In this case, the mass of the positive electrode mixture layer 22 per unit battery capacity indicates the total mass (g) of the positive electrode mixture layer 22 included in the non-aqueous electrolyte secondary battery 100/the battery capacity (Ah) of the non-aqueous electrolyte secondary battery 100. The mass of the positive electrode core 21 per unit battery capacity indicates the total mass (g) of the positive electrode core 21 included in the non-aqueous electrolyte secondary battery 100/the battery capacity (Ah) of the non-aqueous electrolyte secondary battery 100. The mass of the negative electrode mixture layer 32 per unit battery capacity indicates the total mass (g) of the negative electrode mixture layer 32 included in the non-aqueous electrolyte secondary battery 100/the battery capacity (Ah) of the non-aqueous electrolyte secondary battery 100. The mass of the negative electrode core 31 per unit battery capacity indicates the total mass (g) of the negative electrode core 31 included in the non-aqueous electrolyte secondary battery 100/the battery capacity (Ah) of the non-aqueous electrolyte secondary battery 100. The mass of the separator 40 per unit battery capacity indicates the total mass (g) of the separator 40 included in the non-aqueous electrolyte secondary battery 10/0 the battery capacity (Ah) of the non-aqueous electrolyte secondary battery 100. The mass of the protective layer 50 per unit battery capacity indicates the total mass (g) of the protective layer 50 included in the non-aqueous electrolyte secondary battery 100/the battery capacity (Ah) of the non-aqueous electrolyte secondary battery 100.
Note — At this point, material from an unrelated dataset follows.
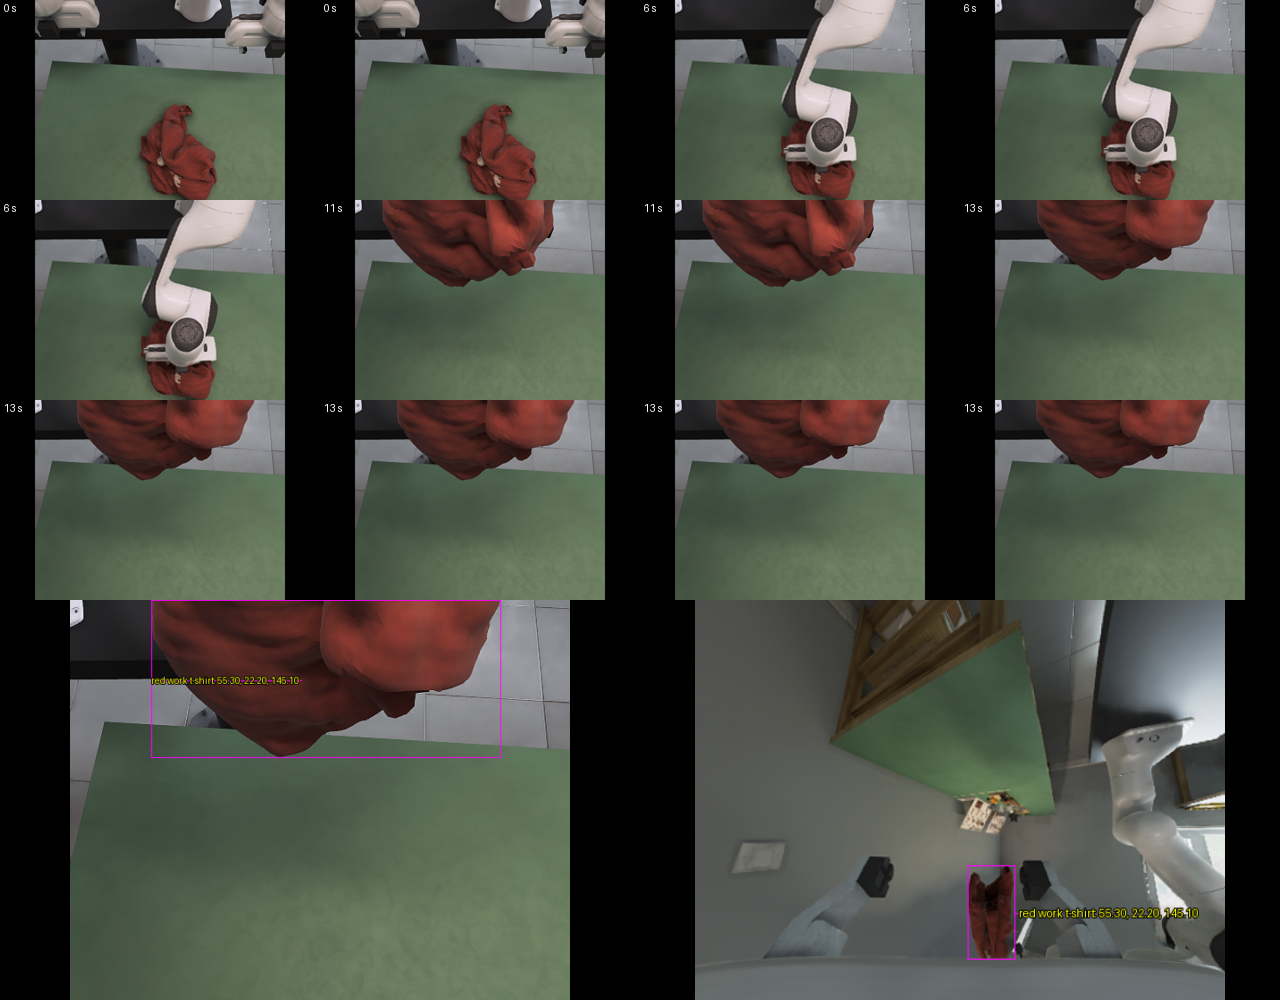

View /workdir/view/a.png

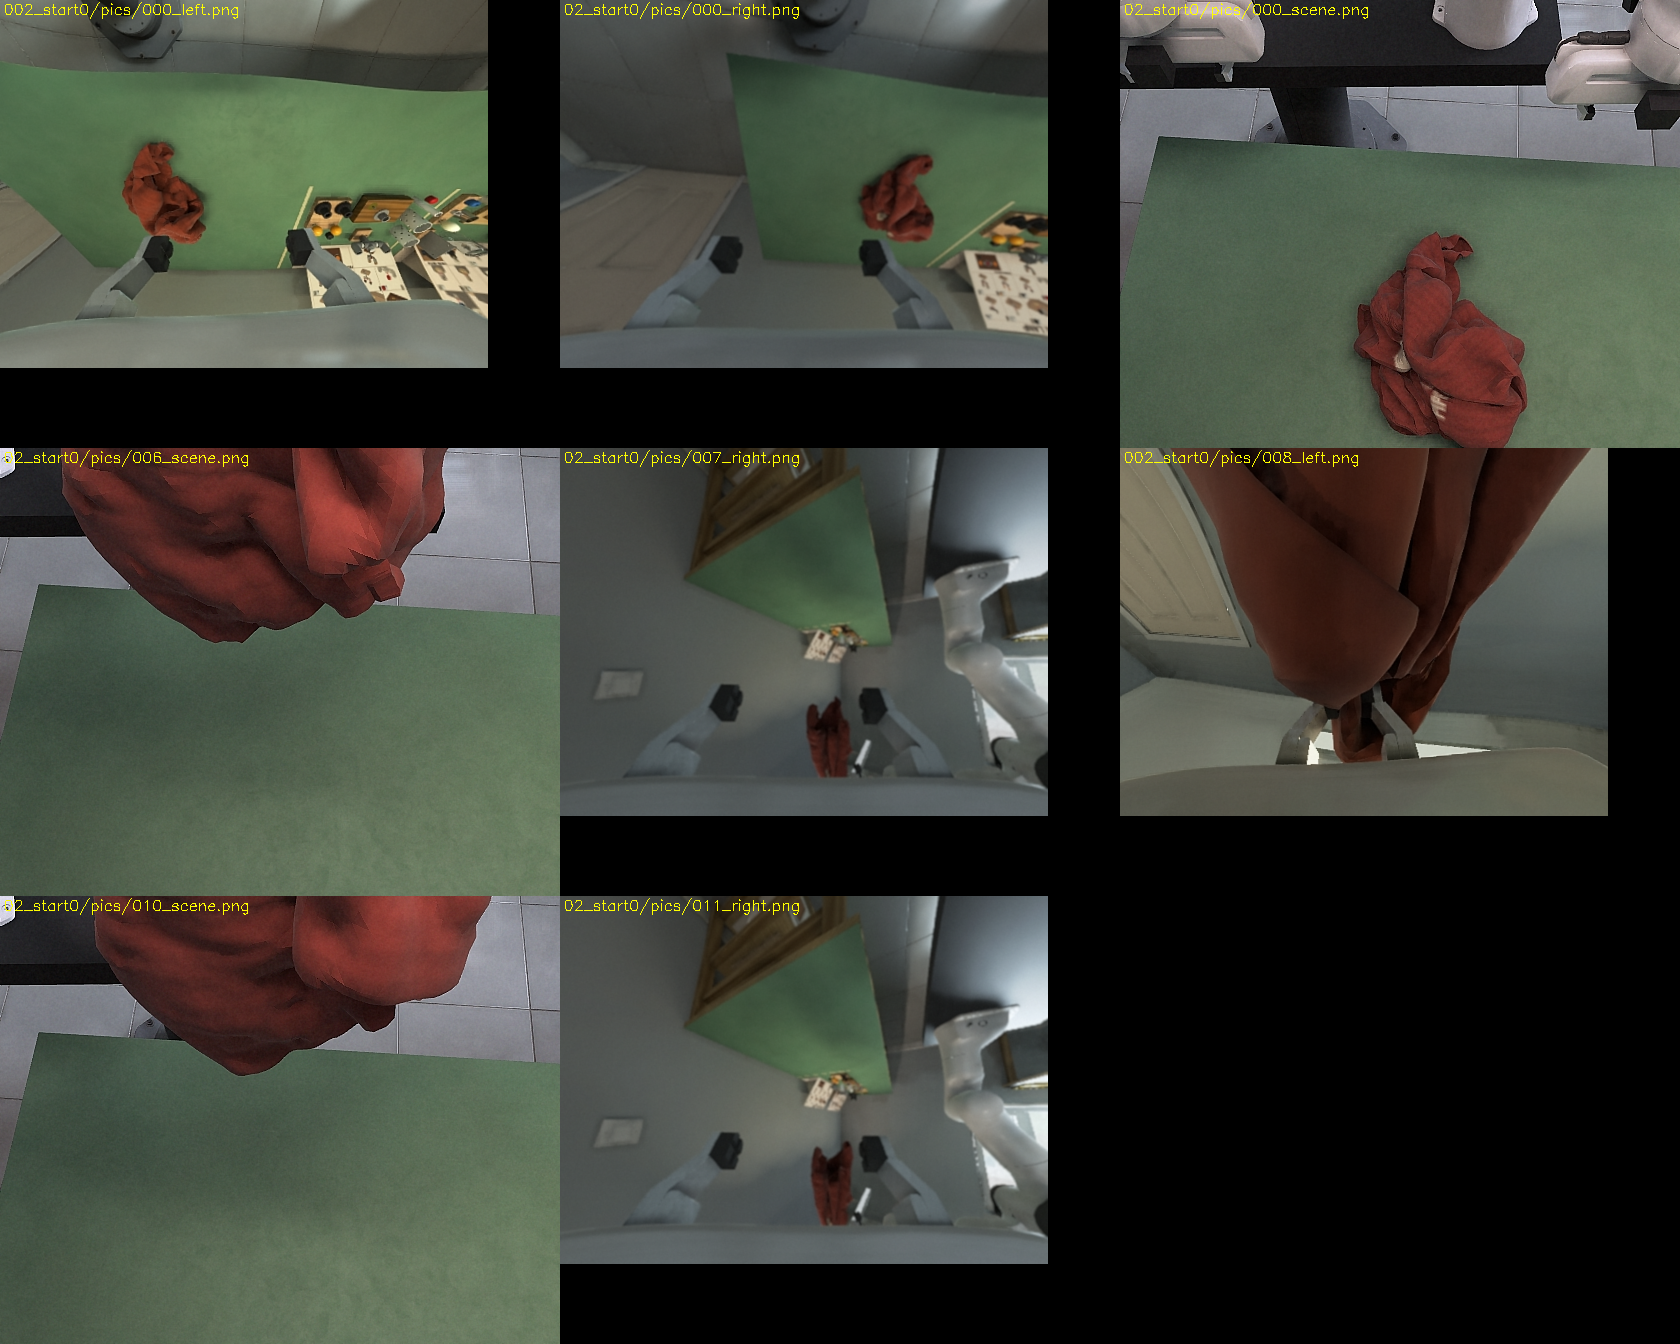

In addition, when the mass of the positive electrode mixture layer 22 is 5.2 g/Ah or more, the mass of the positive electrode core 21 is 2.6 g/Ah or more, the mass of the negative electrode mixture layer 32 is 3.0 g/Ah or more, the mass of the negative electrode core 31 is 2.0 g/Ah or more, the mass of the separator 40 is 2.2 g/Ah or more, and the mass of the protective layer 50 is 0.6 g/Ah or more, the masses described above each being based on per unit battery capacity, the following structure is preferably formed.
The positive electrode mixture layer 22 contains a lithium transition metal composite oxide as the positive electrode active material, a carbon material as the electrically conductive material, and a resin-made binding material. As the lithium transition metal composite oxide, an oxide containing at least one of Ni, Co, and Mn is preferable, and an oxide containing Ni, Co, and Mn is more preferable. As the resin-made binding material, a poly(vinylidene fluoride) is particularly preferable.
The positive electrode core 21 is formed of aluminum or an aluminum alloy.
The negative electrode mixture layer 32 contains a carbon material as the negative electrode active material and a resin-made binding material. As the resin-made binding material, a styrene-butadiene rubber is particularly preferable.
The negative electrode core 31 is preferably formed of copper or a copper alloy.
The separator 40 is formed of a polyolefin.
The protective layer 50 contains ceramic particles and a resin-made binding material. As the ceramic particles, aluminum or boehmite is more preferable.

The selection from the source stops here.